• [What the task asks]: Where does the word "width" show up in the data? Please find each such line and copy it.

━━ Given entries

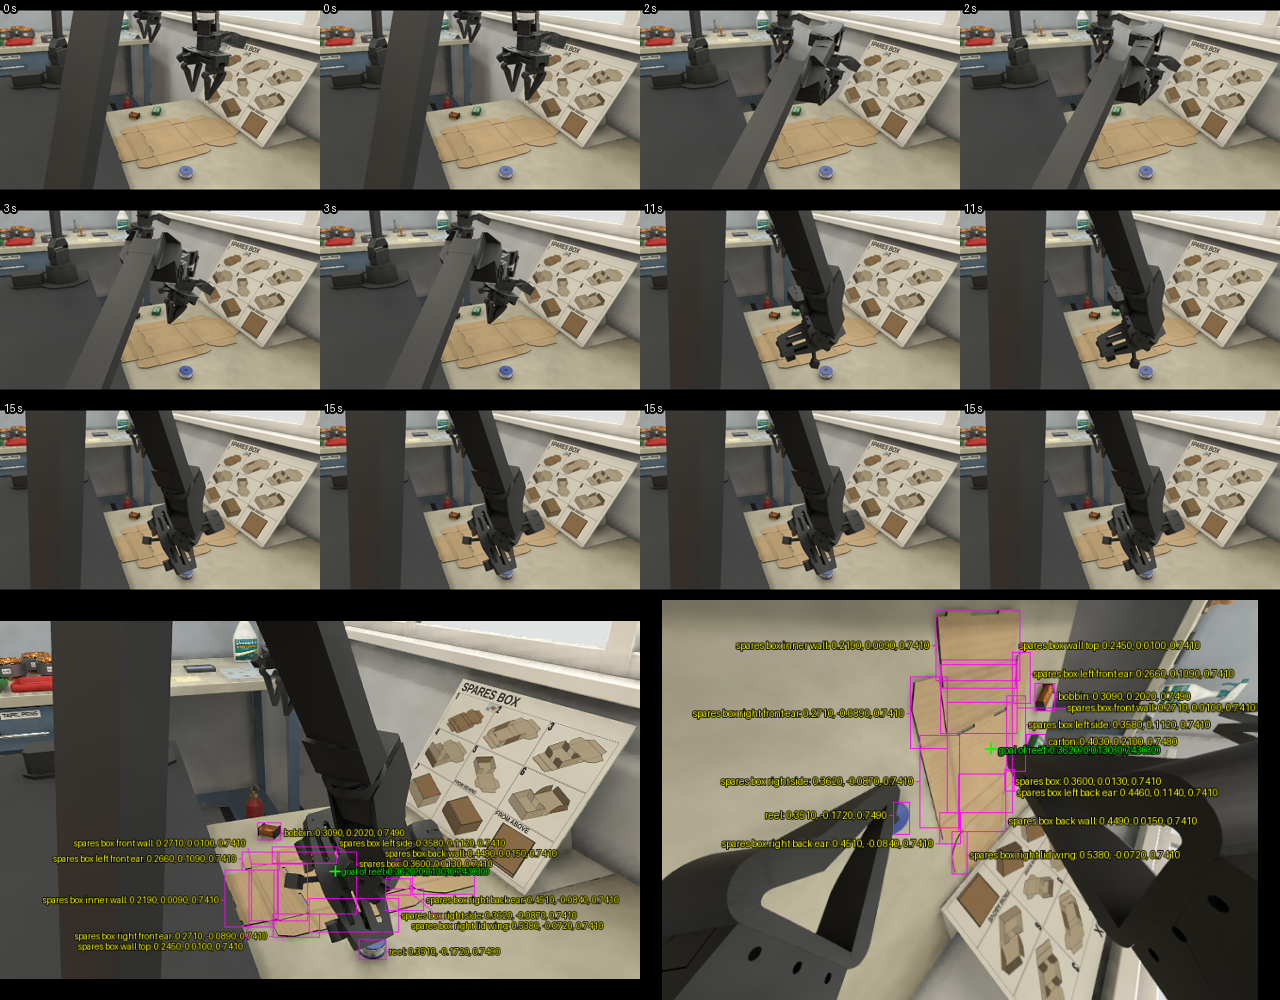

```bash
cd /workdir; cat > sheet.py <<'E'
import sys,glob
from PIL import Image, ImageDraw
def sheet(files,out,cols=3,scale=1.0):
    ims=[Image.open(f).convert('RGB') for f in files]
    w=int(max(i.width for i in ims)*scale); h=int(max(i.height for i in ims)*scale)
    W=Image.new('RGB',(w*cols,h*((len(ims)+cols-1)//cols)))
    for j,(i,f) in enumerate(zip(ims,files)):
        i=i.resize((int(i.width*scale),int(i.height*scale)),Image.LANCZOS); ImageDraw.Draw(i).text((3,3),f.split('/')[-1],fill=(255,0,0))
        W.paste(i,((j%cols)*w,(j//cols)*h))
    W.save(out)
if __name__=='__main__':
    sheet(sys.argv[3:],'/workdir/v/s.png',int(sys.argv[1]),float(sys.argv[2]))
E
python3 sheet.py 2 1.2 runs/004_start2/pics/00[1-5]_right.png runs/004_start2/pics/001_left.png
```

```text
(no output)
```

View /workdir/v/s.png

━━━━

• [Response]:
    w=int(max(i.width for i in ims)*scale); h=int(max(i.height for i in ims)*scale)
        i=i.resize((int(i.width*scale),int(i.height*scale)),Image.LANCZOS); ImageDraw.Draw(i).text((3,3),f.split('/')[-1],fill=(255,0,0))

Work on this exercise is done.